On Mon, 4 Jan 1999, Gerd Knorr wrote:

> On 4 Jan 1999, Jes Sorensen wrote:
>
> > I do not say you cannot, I do say there may be problems and therefore
> > people are lucky if it works - it is not guaranteed to work as in the
> > example with the Mach64 server.
>
> It is supported to work. If the X-Server does crazy things with the video
> board, it _must_ reverse these on exit and console switches.

That is just not possible in some cases.

> It works
> with the text console, why it should'nt work with fbcon too?

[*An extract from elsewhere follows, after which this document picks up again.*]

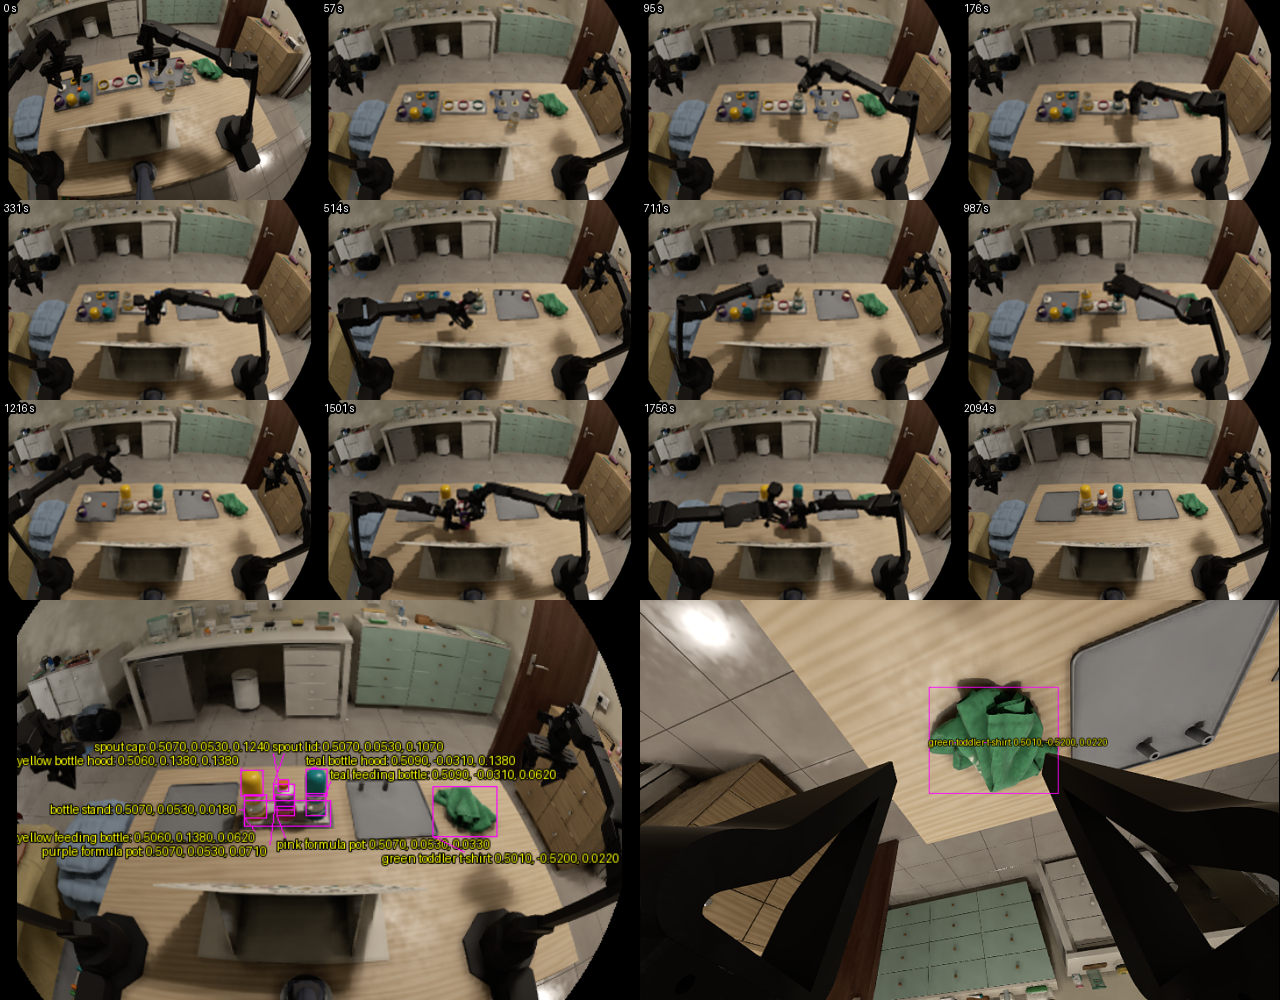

Because the text console video mode is *usually* a very simple
mode which the X server can always return to. But that is not guaranteed,
and if it is not the X server cannot be expected to figure it out. The
bottom line is that the fbdev drivers cannot make any changes to the video
mode anywhere once X has been run, or X will not know how to properly
restore the original video mode.

> It does'nt work (some versions of??) AccelX, becauce it _allways_ switches
> back to 80x25 text mode.

It does not matter if the problem is due to X blindly resetting to
80x25 textmode or to whatever mode the hardware was in when X was started.
The problem, which is that there's no mechanism for locking and
arbitrating access to the video card, remains.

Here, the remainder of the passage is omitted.